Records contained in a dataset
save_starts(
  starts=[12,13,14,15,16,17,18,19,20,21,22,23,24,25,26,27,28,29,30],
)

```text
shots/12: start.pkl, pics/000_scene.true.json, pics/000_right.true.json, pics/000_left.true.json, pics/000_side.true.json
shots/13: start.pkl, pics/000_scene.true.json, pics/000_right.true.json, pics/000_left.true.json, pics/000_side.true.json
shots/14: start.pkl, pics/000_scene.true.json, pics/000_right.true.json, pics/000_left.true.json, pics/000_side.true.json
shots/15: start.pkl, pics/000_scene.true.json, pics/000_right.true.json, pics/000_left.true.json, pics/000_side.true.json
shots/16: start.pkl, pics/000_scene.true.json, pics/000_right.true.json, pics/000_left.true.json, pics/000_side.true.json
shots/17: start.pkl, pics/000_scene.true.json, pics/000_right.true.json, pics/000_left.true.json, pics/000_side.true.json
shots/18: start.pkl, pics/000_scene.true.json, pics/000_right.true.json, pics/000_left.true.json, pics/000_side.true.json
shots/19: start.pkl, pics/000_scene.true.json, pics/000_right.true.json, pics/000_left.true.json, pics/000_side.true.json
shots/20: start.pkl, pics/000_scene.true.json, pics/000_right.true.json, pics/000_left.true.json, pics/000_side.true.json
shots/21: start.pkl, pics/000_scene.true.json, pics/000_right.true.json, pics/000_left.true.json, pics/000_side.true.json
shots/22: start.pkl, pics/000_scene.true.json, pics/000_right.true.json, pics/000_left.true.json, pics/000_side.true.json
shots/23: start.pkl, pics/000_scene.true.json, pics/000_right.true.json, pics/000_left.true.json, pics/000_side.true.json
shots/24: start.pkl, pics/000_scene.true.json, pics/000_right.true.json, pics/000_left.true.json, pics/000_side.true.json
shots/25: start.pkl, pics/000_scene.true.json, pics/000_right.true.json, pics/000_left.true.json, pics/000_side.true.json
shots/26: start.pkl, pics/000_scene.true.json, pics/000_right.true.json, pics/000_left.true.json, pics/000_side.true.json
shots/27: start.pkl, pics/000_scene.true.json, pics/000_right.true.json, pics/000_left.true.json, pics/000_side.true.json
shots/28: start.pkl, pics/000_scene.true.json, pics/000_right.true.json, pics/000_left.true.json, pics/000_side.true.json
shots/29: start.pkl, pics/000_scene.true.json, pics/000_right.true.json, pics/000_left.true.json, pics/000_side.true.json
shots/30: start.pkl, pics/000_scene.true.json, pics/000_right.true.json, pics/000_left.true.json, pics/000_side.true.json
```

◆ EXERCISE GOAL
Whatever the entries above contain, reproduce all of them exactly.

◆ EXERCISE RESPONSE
save_starts(
  starts=[12,13,14,15,16,17,18,19,20,21,22,23,24,25,26,27,28,29,30],
)

```text
shots/12: start.pkl, pics/000_scene.true.json, pics/000_right.true.json, pics/000_left.true.json, pics/000_side.true.json
shots/13: start.pkl, pics/000_scene.true.json, pics/000_right.true.json, pics/000_left.true.json, pics/000_side.true.json
shots/14: start.pkl, pics/000_scene.true.json, pics/000_right.true.json, pics/000_left.true.json, pics/000_side.true.json
shots/15: start.pkl, pics/000_scene.true.json, pics/000_right.true.json, pics/000_left.true.json, pics/000_side.true.json
shots/16: start.pkl, pics/000_scene.true.json, pics/000_right.true.json, pics/000_left.true.json, pics/000_side.true.json
shots/17: start.pkl, pics/000_scene.true.json, pics/000_right.true.json, pics/000_left.true.json, pics/000_side.true.json
shots/18: start.pkl, pics/000_scene.true.json, pics/000_right.true.json, pics/000_left.true.json, pics/000_side.true.json
shots/19: start.pkl, pics/000_scene.true.json, pics/000_right.true.json, pics/000_left.true.json, pics/000_side.true.json
shots/20: start.pkl, pics/000_scene.true.json, pics/000_right.true.json, pics/000_left.true.json, pics/000_side.true.json
shots/21: start.pkl, pics/000_scene.true.json, pics/000_right.true.json, pics/000_left.true.json, pics/000_side.true.json
shots/22: start.pkl, pics/000_scene.true.json, pics/000_right.true.json, pics/000_left.true.json, pics/000_side.true.json
shots/23: start.pkl, pics/000_scene.true.json, pics/000_right.true.json, pics/000_left.true.json, pics/000_side.true.json
shots/24: start.pkl, pics/000_scene.true.json, pics/000_right.true.json, pics/000_left.true.json, pics/000_side.true.json
shots/25: start.pkl, pics/000_scene.true.json, pics/000_right.true.json, pics/000_left.true.json, pics/000_side.true.json
shots/26: start.pkl, pics/000_scene.true.json, pics/000_right.true.json, pics/000_left.true.json, pics/000_side.true.json
shots/27: start.pkl, pics/000_scene.true.json, pics/000_right.true.json, pics/000_left.true.json, pics/000_side.true.json
shots/28: start.pkl, pics/000_scene.true.json, pics/000_right.true.json, pics/000_left.true.json, pics/000_side.true.json
shots/29: start.pkl, pics/000_scene.true.json, pics/000_right.true.json, pics/000_left.true.json, pics/000_side.true.json
shots/30: start.pkl, pics/000_scene.true.json, pics/000_right.true.json, pics/000_left.true.json, pics/000_side.true.json
```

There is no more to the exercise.